Published in AI

ARM poaches Amazon chip guru for AI push

by on19 August 2025


Ramps up in-house CPU plans

Chip designer ARM has poached one of Amazon’s top silicon brains, Rami Sinno [pictured], to spearhead its in-house AI chip efforts, in a move that looks suspiciously like a direct shot at Chipzilla, AMD, and Nvidia's datacentre turf.

Sinno was Amazon’s AI chip director, responsible for building Trainium and Inferentia which were custom ASICs that gave Amazon Web Services a credible alternative to Nvidia's pricey accelerators. Now he’s jumped ship to ARM, where he’s expected to lead the company’s push beyond just flogging IP and into the murky, cash-burning world of CPU manufacturing.

This is the clearest signal yet that ARM, under CEO Rene Haas, is gunning for a bigger slice of the AI silicon pie. Haas recently confirmed the firm was working on “full-end” solutions, a not-so-subtle hint that it plans to stop licensing all its best ideas to rivals and start cashing in directly.

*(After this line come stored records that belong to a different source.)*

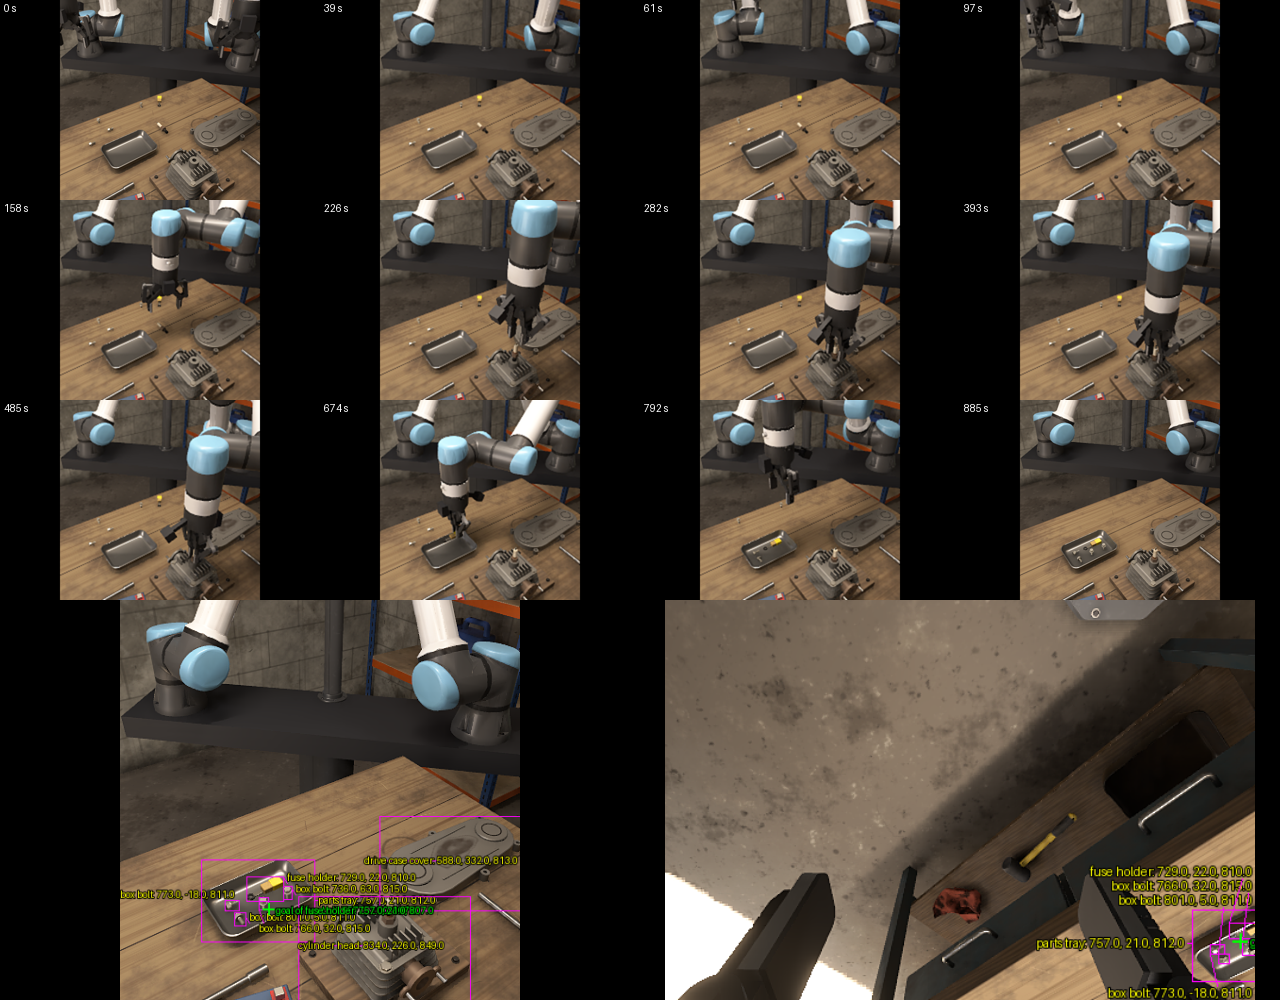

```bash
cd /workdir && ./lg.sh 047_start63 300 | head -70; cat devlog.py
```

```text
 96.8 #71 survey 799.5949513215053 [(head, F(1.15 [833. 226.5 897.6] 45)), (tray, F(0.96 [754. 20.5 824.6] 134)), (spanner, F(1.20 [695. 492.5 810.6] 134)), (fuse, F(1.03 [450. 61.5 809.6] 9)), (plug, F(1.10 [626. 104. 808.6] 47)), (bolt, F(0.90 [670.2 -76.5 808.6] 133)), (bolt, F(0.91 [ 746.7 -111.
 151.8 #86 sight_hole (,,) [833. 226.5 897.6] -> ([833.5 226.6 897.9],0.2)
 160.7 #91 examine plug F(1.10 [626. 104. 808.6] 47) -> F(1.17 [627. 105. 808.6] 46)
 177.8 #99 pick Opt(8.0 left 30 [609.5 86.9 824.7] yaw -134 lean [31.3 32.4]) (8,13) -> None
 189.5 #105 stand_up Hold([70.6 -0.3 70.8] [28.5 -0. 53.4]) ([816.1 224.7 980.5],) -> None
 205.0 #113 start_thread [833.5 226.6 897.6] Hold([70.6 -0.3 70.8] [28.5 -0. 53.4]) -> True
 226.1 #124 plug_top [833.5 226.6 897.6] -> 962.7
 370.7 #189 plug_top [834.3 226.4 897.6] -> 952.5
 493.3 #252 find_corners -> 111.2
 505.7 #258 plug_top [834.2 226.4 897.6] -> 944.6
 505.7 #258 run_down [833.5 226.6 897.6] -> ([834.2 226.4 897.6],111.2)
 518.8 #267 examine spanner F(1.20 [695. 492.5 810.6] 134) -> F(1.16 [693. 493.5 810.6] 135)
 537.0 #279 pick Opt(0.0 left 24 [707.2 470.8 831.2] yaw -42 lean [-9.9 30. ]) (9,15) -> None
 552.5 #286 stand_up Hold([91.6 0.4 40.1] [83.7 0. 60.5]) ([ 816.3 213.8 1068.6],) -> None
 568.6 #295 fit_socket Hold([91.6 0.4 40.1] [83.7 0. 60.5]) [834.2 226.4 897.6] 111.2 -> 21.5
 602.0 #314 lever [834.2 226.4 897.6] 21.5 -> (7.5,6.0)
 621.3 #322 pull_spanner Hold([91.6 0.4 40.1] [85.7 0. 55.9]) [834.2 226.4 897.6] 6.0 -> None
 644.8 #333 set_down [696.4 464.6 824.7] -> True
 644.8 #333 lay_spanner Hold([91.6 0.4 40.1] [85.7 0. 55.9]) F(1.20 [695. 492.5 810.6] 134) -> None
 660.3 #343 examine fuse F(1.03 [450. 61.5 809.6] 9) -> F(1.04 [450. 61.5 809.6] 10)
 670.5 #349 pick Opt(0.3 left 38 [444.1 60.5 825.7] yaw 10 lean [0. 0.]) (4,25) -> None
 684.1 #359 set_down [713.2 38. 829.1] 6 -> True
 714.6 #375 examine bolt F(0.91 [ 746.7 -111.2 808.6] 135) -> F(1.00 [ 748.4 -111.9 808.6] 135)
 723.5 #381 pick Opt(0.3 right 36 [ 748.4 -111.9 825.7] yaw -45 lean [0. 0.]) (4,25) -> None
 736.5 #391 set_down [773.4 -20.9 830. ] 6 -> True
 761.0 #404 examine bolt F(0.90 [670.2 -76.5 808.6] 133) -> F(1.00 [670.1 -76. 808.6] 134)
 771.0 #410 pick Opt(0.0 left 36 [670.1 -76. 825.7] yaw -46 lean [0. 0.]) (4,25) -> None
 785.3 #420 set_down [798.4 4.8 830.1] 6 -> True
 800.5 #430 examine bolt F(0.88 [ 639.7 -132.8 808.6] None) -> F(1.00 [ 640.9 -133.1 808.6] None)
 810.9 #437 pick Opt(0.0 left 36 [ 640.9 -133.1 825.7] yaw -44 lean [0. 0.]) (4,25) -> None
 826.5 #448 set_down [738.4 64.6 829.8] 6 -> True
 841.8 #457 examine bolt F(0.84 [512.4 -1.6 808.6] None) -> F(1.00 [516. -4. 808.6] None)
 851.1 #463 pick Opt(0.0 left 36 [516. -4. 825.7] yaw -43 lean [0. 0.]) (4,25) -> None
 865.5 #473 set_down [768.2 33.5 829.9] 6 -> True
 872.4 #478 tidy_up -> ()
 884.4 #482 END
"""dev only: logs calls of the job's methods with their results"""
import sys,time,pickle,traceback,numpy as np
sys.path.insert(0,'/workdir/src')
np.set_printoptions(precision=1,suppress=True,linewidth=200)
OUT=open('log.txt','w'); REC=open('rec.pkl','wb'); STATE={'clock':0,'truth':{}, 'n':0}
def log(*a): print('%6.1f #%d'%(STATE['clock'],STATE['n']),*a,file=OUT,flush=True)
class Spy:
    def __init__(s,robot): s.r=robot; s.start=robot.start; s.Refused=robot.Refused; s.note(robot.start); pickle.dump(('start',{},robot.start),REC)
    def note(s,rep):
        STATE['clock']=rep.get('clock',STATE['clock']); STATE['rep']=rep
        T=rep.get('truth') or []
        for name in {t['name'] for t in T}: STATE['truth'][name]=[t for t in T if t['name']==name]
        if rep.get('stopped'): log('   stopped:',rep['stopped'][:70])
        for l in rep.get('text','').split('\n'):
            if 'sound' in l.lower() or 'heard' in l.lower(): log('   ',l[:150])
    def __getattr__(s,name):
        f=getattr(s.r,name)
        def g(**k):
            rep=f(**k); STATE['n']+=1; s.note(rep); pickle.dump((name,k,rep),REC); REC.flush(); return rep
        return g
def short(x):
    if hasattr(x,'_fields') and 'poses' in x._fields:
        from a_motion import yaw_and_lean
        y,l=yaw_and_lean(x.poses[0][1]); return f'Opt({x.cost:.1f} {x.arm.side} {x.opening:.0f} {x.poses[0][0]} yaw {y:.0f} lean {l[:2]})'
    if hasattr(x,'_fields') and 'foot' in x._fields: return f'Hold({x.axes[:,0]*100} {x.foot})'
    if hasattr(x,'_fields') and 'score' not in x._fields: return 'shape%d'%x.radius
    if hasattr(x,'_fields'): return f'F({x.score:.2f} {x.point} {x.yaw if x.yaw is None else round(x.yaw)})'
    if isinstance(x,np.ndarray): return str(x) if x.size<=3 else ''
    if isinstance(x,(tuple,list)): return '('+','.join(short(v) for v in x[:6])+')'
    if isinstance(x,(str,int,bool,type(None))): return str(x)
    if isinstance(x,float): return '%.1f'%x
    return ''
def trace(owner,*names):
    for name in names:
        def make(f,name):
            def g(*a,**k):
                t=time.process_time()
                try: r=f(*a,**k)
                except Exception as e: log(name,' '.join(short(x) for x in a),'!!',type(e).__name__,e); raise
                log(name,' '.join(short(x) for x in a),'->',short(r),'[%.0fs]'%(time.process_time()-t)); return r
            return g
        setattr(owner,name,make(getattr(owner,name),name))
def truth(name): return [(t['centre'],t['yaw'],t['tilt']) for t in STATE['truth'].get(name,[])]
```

ARM chips already power half of NVIDIA’s datacentre units, thanks to the Grace CPU architecture, and the company sees an opening to push harder into server racks. With Sinno on board and SoftBank happy to throw money at high-risk bets, ARM looks set to unveil its own silicon sooner rather than later.

The real challenge will be cracking a market still ruled by Intel and AMD who know a thing or two about defending their turf. But ARM isn’t starting from scratch. With NVIDIA already selling Grace CPUs using ARM cores, its architecture is proven. The question now is whether ARM can build and sell chips at scale without tripping over the very licensing model that made it rich in the first place.